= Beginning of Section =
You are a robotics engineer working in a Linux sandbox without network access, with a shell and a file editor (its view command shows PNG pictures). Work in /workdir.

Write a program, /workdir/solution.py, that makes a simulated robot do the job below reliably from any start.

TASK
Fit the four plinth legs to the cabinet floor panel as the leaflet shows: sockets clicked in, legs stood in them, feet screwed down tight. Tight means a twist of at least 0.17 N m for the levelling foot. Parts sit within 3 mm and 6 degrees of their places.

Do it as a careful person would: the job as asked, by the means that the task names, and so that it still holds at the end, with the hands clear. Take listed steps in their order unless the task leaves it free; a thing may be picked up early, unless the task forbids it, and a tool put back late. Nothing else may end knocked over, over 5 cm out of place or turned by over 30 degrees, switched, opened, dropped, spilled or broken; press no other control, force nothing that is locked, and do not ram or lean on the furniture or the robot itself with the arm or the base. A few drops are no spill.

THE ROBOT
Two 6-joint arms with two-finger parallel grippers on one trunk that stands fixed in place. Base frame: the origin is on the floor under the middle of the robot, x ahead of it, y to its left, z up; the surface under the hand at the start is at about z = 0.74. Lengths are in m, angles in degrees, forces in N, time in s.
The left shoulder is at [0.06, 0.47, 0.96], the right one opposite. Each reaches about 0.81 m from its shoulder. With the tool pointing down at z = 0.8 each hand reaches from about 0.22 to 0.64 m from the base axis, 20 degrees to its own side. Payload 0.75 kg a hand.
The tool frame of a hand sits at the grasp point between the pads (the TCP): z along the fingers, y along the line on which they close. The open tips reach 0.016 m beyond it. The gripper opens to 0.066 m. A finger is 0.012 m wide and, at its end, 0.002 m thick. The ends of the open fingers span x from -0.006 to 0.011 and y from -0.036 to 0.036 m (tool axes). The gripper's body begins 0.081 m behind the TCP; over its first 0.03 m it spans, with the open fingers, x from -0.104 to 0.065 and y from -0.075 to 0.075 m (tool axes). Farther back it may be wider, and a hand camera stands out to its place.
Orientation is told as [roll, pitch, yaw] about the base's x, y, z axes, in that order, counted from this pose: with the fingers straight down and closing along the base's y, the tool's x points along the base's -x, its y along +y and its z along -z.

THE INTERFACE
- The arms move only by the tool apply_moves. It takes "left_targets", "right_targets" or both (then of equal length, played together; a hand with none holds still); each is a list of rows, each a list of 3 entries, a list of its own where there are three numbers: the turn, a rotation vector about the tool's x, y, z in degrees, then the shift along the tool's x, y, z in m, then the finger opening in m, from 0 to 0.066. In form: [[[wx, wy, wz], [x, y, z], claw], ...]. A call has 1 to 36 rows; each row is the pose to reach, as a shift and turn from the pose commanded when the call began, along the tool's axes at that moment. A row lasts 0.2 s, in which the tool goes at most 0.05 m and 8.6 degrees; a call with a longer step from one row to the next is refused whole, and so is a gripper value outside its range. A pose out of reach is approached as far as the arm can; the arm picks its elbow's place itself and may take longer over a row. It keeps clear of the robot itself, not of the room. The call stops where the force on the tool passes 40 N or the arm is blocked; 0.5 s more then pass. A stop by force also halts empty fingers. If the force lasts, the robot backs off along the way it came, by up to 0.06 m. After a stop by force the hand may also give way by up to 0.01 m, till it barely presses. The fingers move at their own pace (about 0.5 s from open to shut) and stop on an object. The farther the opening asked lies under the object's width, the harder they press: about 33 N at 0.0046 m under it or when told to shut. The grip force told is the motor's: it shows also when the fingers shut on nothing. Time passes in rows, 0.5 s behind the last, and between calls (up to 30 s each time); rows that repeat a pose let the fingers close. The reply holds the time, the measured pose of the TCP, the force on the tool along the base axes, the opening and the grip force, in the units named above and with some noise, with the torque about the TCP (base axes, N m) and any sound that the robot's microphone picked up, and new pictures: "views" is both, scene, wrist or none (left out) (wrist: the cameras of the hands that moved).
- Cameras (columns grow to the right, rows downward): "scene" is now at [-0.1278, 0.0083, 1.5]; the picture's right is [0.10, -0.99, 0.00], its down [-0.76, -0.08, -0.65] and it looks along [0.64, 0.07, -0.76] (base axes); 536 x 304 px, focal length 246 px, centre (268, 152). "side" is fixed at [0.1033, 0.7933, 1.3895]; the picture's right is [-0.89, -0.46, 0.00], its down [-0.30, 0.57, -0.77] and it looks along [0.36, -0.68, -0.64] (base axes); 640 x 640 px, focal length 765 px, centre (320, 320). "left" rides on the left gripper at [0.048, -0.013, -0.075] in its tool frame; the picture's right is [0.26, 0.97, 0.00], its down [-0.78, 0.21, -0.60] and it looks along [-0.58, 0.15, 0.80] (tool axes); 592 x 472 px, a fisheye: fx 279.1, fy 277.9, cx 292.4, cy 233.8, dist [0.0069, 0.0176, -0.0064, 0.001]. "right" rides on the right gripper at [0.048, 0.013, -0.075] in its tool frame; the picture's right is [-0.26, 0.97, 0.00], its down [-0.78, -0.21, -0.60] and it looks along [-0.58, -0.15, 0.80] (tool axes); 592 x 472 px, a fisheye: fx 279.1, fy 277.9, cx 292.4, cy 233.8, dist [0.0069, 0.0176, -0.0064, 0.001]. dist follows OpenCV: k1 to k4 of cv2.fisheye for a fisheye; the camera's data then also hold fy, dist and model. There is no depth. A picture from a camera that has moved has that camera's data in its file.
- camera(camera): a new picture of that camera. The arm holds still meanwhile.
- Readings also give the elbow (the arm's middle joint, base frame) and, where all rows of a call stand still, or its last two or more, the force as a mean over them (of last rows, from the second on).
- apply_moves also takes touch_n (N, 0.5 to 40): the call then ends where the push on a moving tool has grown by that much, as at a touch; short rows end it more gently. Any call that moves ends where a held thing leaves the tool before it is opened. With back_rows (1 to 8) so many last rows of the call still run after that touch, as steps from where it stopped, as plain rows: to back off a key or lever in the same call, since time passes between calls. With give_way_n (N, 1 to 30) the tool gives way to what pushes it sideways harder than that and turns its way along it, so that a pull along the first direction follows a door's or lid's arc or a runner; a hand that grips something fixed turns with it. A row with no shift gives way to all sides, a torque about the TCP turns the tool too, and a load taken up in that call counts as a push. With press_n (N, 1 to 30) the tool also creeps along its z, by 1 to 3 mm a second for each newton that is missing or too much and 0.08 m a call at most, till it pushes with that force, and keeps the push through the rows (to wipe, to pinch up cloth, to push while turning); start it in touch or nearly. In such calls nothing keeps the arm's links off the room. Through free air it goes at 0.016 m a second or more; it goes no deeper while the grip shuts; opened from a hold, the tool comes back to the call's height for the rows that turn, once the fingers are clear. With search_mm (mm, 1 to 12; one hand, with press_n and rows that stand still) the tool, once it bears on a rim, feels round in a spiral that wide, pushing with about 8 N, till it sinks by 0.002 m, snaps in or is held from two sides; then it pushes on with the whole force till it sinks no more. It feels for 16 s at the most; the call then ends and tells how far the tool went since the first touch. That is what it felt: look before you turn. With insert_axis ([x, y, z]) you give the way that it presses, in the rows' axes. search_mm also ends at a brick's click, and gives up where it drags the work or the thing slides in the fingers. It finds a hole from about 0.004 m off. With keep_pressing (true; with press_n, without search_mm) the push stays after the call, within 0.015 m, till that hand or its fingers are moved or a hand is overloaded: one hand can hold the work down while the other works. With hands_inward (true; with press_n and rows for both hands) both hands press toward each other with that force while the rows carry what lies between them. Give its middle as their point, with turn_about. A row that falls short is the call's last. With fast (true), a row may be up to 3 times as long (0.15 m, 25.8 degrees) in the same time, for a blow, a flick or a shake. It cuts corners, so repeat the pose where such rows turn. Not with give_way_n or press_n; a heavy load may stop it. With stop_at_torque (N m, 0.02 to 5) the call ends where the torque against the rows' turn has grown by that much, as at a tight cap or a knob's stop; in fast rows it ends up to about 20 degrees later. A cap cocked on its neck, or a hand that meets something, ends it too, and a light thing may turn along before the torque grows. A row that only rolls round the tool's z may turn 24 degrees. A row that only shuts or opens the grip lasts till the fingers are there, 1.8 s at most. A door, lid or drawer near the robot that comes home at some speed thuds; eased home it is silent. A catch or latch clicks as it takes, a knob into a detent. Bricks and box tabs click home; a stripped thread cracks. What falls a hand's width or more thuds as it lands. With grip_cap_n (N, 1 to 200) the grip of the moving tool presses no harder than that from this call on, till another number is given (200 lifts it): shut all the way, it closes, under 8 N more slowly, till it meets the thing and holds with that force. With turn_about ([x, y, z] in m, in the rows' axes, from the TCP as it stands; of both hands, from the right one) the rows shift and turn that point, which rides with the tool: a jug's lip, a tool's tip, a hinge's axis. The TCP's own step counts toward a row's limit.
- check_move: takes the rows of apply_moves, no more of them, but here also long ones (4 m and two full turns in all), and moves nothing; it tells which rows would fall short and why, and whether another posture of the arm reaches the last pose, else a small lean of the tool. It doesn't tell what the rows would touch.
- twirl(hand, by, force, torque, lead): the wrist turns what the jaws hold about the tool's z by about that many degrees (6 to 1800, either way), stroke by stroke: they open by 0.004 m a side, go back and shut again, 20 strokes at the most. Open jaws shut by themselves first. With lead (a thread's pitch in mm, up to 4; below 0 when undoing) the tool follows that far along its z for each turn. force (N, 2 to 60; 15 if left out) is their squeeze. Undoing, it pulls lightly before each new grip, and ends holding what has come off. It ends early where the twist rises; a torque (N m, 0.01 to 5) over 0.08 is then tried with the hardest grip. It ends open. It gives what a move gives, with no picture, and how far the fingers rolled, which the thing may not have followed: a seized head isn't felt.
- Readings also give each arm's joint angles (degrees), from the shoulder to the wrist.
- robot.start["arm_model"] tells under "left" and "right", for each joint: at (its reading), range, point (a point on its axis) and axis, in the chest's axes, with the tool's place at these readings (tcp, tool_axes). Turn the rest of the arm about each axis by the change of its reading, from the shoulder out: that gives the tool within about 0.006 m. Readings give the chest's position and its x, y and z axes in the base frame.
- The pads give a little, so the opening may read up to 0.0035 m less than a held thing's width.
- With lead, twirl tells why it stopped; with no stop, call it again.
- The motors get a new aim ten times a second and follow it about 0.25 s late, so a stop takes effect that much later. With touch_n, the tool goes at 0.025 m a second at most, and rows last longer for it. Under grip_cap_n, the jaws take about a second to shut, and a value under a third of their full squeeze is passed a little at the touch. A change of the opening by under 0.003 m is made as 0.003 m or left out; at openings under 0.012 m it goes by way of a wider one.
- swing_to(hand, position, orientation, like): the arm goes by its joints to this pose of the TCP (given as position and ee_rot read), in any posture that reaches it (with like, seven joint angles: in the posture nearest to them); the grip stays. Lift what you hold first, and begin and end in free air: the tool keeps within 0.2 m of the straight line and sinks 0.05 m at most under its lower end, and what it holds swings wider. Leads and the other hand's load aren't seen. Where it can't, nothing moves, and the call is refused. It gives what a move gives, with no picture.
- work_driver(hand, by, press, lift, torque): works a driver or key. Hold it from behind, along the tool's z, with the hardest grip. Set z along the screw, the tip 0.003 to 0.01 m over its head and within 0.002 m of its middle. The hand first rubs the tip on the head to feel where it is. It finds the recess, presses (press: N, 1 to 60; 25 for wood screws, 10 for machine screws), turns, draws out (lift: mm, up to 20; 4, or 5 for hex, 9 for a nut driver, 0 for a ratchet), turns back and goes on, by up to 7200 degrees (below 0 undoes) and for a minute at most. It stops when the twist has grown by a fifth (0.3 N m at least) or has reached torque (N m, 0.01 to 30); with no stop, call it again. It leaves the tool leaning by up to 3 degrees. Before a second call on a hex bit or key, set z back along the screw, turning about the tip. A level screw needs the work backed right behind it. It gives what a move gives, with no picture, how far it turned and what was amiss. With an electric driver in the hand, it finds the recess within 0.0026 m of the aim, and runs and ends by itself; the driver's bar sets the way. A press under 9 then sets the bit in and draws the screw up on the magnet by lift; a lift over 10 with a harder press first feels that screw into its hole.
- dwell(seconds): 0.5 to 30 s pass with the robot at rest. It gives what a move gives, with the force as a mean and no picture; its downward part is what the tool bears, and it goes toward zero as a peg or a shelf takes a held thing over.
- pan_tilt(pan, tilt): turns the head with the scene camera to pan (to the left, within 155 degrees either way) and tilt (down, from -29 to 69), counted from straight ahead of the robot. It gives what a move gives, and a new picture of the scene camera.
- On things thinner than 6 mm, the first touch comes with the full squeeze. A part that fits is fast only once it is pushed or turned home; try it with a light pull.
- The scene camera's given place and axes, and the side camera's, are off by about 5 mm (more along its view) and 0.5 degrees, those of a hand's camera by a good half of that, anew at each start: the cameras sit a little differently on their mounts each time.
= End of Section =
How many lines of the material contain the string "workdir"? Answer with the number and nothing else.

2